What is the impact of the Covid-19 pandemic on SalFar?
So far, the SalFar project can manage quite well. The core business of SalFar is testing of crops in open field labs. These are outdoor activities of smaller groups of people, which were not affected by Covid-19 restrictions. The only concern is “Farmers’ cafés”. Originally, 56 farmers’ cafés were planned (2 x per country per year). Since March this year, working together in groups inside is not possible anymore, so the partners were not able to organize farmers’ cafés this year and will not be able to do so for the coming spring or summer, depending of course on the further development of the pandemic. The good news is that half of the target (28) has already been achieved. In addition, transnational farmers‘ café were arranged during the Saline Futures Conference in September 2019 in Leeuwarden. Two workshops for farmers and / or policy makers were held on that occasion as well, plus a transnational excursion for farmers. Further, a detailed report has been published on the transnational farmer’s café, which was not planned as a deliverable originally.
Apart from that, the number of policy workshops has exceeded the original target (4 more than originally planned), as has the number of participants of those: 352 instead of 200.
We have therefore suggested to the Interreg North Sea Region secretariat to take the report on the international farmers’ café and the higher numbers of workshops for policy makers as a compensation for the farmers’ cafés that are not possible organize in 2020 and very likely in 2021 given the further Covid-19 development.

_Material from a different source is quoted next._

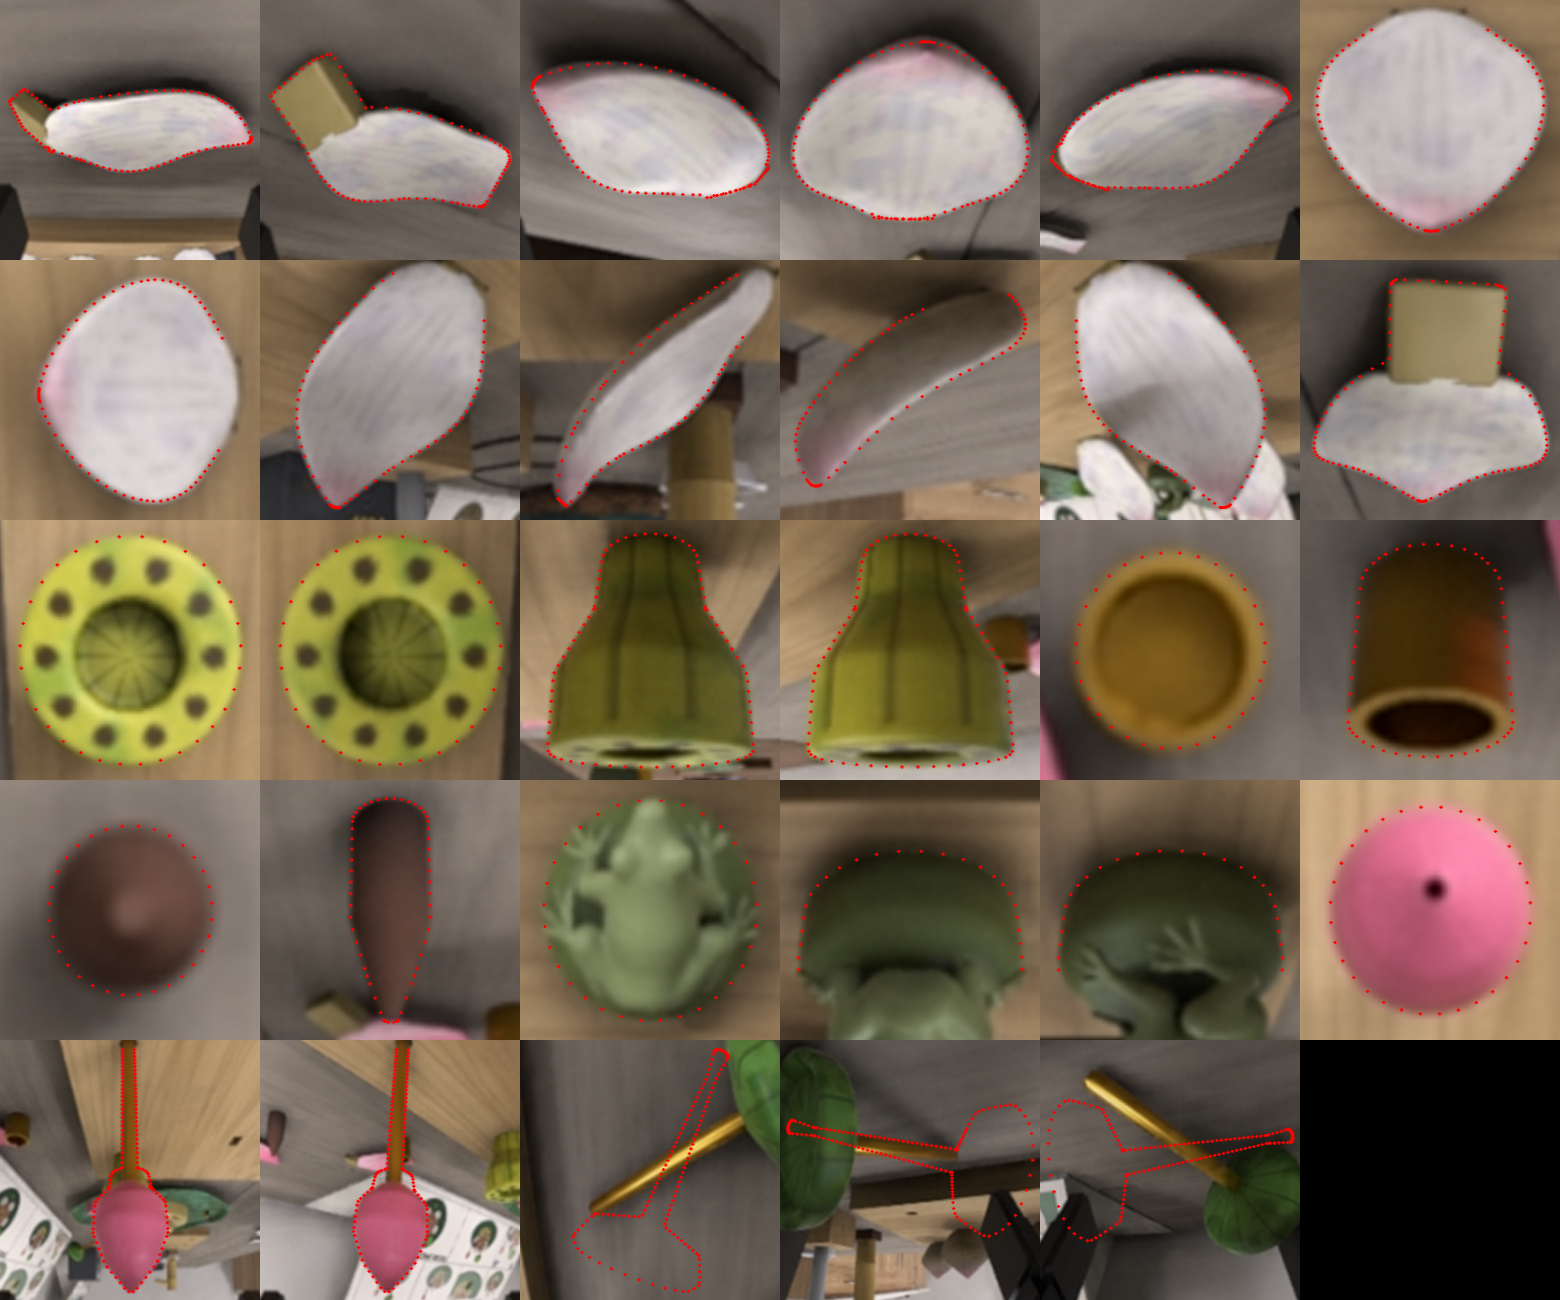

In general, we think that SalFar can meet all the objectives. For instance, ‘Transnational information and education centers’: Salt Farm Foundation as well as Ökowerk Emden and Stichting De Zilte Smaak have attracted hundreds of visitors to their respective information centres, field labs and cooking workshops. With the Saline Futures Conference in September 2019 a network of ‘Sustainable research and long-lasting knowledge exchange’ has started, which will be further developed to an international knowledge platform for scientists and practitioners.
As for the work package concerning business strategies for eco-innovative food production there might be a delay due to the fact that we are right now processing a project change and on boarding three new Danish partners, of which one will be work package leader.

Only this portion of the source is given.